Héritiers d’une tradition familiale chrétienne catholique, mes parents tenaient à ce que leur fils reçoive une éducation religieuse. Pieuse sans être bigote, ma mère avait l’habitude d’égrener ses prières du soir sur un chapelet qui lui venait de sa grand mère. Mon père, ancien enfant de cœur, racontait toujours les mêmes anecdotes, mais y prenait tant de plaisir, que je me régalais de le voir retrouver ses yeux d’enfant le temps d’une narration. Je fus ondoyé, puis baptisé, et finalement inscrit au catéchisme pour y suivre un enseignement conforme aux recommandations de Vatican II. Je considérais ces leçons comme une succession de fables ponctuées de rituels sophistiqués, dont la signification m’échappait. Je m’ennuyais du caractère répétitif des thèmes et de la façon de les traiter. Les coloriages, découpages, collages, et tous les messages de paix et d’amour à la guimauve sonnaient creux à mes oreilles. Je pressentais là une tentative de manipulation, et l’imposture qui se cachait derrière. Pendant ce temps, les hommes œuvraient à leurs besognes mortifères. Les Américains faisait rimer Vietnam avec napalm, le Biafra mourrait de faim, certains prêtres me serraient d’un peu trop près et leurs baisers affectueux frôlaient souvent mes lèvres. Enfin, cerise sur le gâteau des hypocrisies ecclésiastiques, ma mère, en tant qu’épouse d’un homme divorcé, n’avait pas le droit de communier. L’enfant de neuf ans que j’étais avais du mal à se conformer au rôle d’angelot béat d’amour compassionnel qu’on voulait lui faire jouer. Dieu et moi n’habitions pas la même planète. Les enseignants se plaignaient de mon comportement. Ils me trouvaient indiscipliné, bavard, et surtout insolent. Un jour que je devais être particulièrement dissipé, le prête m’ordonna de me tenir debout au fond de la salle et de rester silencieux comme si j’étais, je le site, « une simple armoire à glace ». Quelques minutes plus tard, ayant probablement oublié son injonction, il me demanda de nommer l’apôtre qui trahit Jésus. » Mais mon père, une armoire à glace ne parle pas, à moins d’un miracle », lui répondis-je. Ma mère fut convoquée le soir même et c’est tout juste si on ne l’accusât pas d’avoir enfanté un démon.
La dernière année j’ai pourtant cru qu’il se passait quelque chose.
C’est dans un château de la proche banlieue parisienne que nous passâmes les deux jours de retraites prévus par le protocole. Il faisait beau, on mangeait bien, et tout le monde était détendu. Les messes, courtes et peu nombreuses, nous laissaient du temps pour jouer de longues heures dans l’immense parc.

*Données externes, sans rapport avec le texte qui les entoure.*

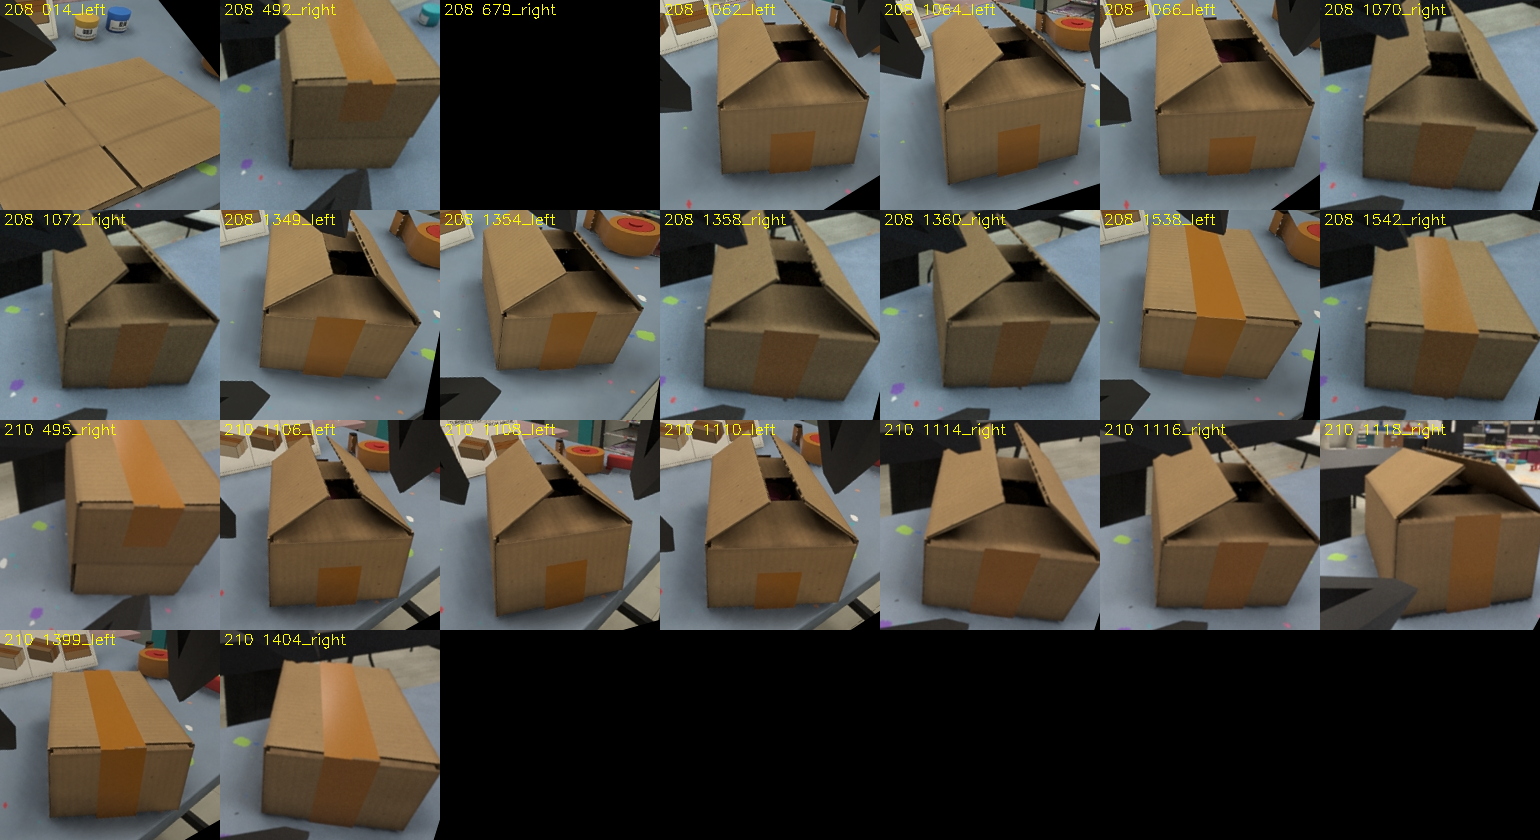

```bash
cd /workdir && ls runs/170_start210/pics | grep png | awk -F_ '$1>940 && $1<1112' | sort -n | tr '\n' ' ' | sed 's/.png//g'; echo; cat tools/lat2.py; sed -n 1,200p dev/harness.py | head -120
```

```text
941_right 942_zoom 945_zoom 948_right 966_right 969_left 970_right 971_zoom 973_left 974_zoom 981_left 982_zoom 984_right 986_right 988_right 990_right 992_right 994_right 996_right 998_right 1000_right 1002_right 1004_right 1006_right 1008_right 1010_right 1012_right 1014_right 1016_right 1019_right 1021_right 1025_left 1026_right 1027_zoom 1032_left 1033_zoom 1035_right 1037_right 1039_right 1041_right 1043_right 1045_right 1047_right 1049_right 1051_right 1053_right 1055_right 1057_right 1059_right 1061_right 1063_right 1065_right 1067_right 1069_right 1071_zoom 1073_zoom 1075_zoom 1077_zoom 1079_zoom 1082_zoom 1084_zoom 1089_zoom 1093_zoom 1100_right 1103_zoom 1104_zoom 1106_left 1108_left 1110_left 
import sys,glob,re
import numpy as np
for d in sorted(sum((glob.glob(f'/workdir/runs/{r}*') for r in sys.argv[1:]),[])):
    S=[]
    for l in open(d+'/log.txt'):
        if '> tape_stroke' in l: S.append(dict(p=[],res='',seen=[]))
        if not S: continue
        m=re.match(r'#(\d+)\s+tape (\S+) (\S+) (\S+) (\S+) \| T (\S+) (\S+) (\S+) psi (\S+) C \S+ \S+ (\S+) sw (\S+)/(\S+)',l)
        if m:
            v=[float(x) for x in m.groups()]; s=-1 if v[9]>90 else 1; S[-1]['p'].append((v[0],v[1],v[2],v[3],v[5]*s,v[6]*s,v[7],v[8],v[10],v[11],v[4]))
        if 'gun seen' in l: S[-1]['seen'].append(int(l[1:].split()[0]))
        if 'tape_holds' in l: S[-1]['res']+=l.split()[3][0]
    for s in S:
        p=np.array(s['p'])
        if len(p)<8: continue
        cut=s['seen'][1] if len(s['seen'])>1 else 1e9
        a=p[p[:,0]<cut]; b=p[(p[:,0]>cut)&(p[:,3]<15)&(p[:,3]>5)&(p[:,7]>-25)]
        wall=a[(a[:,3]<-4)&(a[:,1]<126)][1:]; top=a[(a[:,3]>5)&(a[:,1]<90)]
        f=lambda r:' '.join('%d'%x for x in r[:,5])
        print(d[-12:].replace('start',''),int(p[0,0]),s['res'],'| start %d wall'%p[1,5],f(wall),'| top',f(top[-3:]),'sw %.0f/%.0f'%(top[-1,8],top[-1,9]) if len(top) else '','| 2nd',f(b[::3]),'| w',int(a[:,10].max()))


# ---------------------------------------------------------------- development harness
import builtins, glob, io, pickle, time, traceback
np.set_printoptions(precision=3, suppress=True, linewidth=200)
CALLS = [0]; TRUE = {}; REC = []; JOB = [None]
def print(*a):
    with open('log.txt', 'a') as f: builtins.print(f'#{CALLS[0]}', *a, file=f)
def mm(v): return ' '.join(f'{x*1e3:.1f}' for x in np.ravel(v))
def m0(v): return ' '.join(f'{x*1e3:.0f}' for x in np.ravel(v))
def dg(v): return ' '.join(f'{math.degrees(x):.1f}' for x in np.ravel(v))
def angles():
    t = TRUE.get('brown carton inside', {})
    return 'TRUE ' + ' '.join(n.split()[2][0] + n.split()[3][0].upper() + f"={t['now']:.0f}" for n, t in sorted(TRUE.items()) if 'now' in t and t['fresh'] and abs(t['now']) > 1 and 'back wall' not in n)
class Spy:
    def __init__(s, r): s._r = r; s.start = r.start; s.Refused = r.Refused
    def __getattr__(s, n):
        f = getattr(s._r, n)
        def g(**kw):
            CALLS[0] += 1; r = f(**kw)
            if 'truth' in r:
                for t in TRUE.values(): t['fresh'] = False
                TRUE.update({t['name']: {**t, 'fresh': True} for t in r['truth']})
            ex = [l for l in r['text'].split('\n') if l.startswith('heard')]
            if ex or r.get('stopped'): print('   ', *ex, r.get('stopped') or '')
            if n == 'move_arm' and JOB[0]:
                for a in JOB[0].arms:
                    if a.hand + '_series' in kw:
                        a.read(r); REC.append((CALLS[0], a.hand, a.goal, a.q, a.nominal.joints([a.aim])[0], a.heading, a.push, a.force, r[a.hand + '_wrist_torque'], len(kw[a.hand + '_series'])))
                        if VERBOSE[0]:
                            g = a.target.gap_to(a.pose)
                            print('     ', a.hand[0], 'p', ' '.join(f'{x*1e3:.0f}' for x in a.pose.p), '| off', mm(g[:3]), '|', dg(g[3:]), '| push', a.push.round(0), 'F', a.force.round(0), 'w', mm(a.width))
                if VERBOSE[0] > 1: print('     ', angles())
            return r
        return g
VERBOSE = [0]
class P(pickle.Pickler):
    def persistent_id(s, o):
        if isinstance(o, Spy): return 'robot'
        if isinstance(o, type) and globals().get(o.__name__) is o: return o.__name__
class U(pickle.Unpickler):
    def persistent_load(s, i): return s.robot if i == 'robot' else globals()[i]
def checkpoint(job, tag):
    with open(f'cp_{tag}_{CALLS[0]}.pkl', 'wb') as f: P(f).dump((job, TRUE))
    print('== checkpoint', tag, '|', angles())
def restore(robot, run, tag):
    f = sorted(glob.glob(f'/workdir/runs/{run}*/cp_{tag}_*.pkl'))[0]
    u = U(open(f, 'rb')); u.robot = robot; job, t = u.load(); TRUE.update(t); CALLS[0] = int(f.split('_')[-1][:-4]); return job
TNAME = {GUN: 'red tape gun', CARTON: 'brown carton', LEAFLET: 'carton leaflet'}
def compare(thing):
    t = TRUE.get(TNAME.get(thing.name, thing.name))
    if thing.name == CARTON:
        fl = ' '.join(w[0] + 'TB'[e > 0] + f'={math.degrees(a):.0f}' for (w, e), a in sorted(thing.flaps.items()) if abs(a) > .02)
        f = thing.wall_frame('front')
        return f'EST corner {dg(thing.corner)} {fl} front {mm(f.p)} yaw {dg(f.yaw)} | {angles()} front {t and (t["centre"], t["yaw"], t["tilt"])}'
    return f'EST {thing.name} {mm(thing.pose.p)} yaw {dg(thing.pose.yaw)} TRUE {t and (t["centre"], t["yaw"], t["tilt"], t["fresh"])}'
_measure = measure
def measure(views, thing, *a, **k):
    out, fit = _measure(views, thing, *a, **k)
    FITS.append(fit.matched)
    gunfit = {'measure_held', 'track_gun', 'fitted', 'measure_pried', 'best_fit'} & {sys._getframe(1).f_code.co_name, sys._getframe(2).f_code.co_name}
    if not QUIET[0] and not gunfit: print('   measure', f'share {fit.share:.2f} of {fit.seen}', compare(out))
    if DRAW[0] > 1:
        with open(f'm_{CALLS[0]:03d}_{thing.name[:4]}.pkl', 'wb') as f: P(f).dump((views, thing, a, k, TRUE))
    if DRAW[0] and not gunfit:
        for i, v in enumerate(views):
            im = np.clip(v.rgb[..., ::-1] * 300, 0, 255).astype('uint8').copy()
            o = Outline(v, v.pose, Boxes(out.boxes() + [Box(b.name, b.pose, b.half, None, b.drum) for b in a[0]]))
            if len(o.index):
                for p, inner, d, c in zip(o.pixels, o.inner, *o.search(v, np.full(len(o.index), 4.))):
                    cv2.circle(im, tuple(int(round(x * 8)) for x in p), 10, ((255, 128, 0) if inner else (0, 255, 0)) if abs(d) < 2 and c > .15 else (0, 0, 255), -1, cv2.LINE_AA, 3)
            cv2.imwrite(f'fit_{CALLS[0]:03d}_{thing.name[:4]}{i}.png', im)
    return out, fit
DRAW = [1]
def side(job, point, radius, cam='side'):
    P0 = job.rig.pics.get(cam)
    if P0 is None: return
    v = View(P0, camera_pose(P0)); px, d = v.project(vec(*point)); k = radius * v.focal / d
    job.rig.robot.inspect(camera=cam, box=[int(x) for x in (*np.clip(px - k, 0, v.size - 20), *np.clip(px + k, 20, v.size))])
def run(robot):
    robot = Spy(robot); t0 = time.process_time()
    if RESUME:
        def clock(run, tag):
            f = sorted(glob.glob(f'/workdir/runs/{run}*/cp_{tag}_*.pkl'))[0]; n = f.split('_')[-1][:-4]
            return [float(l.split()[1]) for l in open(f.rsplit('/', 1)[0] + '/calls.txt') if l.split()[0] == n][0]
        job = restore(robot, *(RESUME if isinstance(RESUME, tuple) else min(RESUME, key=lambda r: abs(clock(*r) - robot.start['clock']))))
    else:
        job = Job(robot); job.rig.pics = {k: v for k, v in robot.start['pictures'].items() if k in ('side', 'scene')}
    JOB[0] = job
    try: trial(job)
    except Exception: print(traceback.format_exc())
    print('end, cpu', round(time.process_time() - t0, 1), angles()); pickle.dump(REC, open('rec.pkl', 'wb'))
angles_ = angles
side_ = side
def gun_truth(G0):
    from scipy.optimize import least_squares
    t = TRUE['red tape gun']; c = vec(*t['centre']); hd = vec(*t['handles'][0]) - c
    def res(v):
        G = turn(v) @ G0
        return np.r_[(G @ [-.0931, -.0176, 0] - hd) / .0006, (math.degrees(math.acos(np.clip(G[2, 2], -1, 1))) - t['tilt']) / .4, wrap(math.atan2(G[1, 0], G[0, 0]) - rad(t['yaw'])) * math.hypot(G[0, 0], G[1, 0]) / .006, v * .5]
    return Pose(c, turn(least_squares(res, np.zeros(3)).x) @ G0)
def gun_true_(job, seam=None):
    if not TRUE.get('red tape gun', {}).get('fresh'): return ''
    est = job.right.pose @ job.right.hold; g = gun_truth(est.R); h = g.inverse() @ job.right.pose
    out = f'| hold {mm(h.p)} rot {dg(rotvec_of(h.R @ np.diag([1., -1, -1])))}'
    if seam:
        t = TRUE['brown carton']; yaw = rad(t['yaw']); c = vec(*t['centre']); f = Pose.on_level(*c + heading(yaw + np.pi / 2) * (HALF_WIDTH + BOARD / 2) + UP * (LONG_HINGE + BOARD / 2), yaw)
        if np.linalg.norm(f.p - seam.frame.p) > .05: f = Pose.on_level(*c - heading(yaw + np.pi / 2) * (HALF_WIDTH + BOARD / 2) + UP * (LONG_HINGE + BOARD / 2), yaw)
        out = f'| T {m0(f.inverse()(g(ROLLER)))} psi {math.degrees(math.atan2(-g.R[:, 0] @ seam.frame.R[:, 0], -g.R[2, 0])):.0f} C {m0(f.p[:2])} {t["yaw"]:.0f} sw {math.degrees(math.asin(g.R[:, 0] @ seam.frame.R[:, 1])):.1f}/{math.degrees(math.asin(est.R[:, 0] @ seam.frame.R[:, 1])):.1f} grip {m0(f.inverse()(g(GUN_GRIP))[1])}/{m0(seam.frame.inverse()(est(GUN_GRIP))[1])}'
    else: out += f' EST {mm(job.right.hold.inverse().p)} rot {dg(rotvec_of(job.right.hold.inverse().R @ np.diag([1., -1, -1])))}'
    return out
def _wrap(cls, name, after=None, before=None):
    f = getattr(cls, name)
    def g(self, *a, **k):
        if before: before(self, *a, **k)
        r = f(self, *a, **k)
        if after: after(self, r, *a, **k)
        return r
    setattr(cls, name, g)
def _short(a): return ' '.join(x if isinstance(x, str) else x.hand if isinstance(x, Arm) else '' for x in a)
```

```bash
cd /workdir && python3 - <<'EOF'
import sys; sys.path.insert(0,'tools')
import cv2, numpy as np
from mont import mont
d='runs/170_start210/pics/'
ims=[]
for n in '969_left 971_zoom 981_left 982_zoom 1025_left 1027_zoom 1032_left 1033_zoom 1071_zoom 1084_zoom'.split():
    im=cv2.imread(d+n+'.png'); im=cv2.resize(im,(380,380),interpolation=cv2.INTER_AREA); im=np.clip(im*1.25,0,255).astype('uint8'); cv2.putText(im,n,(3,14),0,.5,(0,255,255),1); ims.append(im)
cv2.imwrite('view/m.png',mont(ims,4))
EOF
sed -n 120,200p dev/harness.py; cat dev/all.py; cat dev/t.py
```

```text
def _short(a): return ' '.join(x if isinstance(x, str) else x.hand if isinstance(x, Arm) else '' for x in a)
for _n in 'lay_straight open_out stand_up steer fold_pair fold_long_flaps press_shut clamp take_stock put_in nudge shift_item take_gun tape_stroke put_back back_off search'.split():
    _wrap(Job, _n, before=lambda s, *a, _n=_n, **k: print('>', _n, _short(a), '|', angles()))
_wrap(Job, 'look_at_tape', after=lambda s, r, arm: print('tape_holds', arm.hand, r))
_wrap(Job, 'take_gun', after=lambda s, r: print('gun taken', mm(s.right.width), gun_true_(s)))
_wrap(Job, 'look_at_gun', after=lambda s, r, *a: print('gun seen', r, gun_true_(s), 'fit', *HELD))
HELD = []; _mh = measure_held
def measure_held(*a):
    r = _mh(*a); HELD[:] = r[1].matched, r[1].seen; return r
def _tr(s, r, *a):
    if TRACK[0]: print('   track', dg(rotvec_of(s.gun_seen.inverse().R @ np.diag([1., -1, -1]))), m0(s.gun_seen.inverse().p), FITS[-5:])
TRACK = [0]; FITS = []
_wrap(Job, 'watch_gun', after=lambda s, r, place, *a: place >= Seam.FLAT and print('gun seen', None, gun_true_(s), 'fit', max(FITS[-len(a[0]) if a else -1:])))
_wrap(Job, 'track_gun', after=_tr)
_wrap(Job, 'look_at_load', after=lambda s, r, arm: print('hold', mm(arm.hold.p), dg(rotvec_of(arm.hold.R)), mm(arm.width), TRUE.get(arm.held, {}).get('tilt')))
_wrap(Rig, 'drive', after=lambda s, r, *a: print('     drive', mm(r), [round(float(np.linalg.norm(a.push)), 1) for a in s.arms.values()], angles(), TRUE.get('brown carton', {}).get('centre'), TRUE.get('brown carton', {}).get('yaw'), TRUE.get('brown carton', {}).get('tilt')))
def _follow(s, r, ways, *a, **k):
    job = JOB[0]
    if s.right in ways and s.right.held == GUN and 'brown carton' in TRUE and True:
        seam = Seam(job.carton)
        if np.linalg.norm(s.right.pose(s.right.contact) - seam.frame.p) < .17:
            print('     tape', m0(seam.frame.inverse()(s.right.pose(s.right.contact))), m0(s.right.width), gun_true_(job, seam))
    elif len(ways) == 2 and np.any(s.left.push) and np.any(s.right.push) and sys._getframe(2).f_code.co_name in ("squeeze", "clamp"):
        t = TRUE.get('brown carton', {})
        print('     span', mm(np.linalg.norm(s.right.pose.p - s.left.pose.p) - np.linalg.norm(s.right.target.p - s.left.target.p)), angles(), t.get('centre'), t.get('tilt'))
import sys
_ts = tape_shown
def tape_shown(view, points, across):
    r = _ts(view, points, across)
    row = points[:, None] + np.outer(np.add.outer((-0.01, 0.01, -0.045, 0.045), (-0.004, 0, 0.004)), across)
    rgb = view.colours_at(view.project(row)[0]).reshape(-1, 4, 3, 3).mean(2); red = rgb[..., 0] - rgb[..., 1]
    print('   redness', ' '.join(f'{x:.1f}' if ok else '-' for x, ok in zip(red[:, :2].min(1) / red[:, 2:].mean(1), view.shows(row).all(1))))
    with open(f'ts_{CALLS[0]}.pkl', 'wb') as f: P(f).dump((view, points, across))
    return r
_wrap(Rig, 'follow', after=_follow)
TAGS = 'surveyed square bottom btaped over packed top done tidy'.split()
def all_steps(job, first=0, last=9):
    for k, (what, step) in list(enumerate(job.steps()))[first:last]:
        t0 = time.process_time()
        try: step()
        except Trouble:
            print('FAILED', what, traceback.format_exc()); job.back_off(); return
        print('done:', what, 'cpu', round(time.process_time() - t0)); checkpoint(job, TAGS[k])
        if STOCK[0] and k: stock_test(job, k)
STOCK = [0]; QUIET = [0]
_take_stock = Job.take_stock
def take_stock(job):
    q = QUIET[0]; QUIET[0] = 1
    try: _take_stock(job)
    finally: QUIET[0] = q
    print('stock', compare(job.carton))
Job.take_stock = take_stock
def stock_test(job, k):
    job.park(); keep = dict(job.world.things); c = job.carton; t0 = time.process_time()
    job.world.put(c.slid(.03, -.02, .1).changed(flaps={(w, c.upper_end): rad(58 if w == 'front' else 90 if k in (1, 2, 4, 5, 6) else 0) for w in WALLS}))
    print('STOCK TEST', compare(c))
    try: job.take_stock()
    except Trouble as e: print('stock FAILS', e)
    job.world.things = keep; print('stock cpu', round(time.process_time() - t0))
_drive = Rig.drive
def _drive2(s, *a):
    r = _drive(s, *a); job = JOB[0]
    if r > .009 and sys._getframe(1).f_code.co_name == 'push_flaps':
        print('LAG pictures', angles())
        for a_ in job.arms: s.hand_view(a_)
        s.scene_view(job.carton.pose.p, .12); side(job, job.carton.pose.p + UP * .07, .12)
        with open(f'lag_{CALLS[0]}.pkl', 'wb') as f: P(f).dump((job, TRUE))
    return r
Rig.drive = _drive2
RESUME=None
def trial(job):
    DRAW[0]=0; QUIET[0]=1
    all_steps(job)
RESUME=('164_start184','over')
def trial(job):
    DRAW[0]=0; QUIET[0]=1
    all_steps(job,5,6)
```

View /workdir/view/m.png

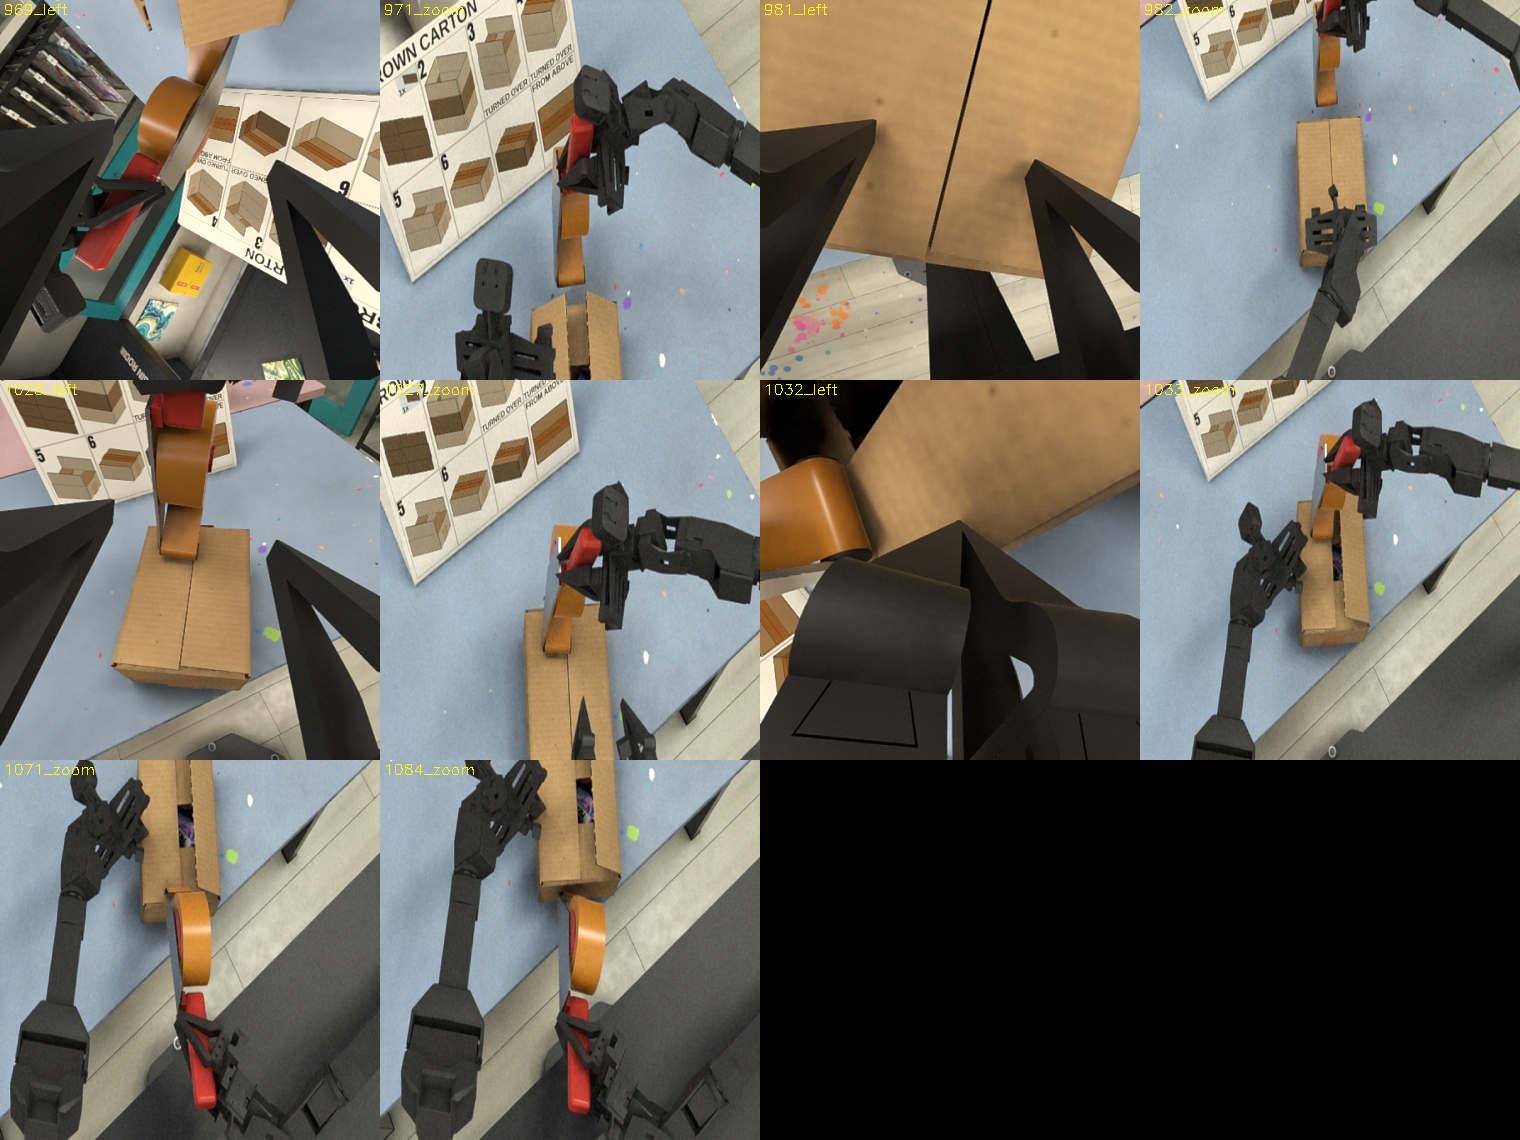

Quelques jours plus tard nous nous présentions devant la basilique du Sacré Cœur de Montmartre pour une une nuit d’adoration. Cette tradition, toujours vivante, existe depuis 1885, et permet aux croyants qui en font la demande, de se relayer chaque nuit dans la basilique, pour une heure de prière devant le saint sacrement. Nous dormions dans des chambres minuscules, sans autre confort qu’un sommier à lattes recouvert d’un mince matelas. Tout invitait à la frugalité et au recueillement. Je pris mon tour de prière entre une heure et deux heures du matin. Pour la première fois , dans le silence de la nuit, au milieu de cette crypte monumentale, j’eus le sentiment que quelque chose d’important se produisait. Était ce la fatigue, ou l’excitation des derniers jours ? Je sentais en moi une présence bienveillante et un sentiment de paix intérieure.

Le surlendemain je défilais en aube blanche avec mes camarades, sous les grandes orgues, dans l’allée centrale de l’église Saint Augustin. On me remis un missel, et je reçus de mes parents un médaillon en or à l’effigie de Saint Christophe. Je le porte toujours.

Il fallut attendre plus de trente ans et la survenue d’évènements familiaux douloureux tragiques pour ressentir à nouveau le besoin de prier vraiment. C’est dans ce moment d’intense crispation de l’âme que le corps réclame une nourriture immatérielle qui lui est aussi nécessaire que l’air ou que l’eau.
L’éducation religieuse, et ses rituels de passage, ne permettent peut être pas toujours de récolter de beaux fruits bien mures, mais celui qui a la chance de posséder un peu de cette chair, pourra peut être apaiser sa douleur.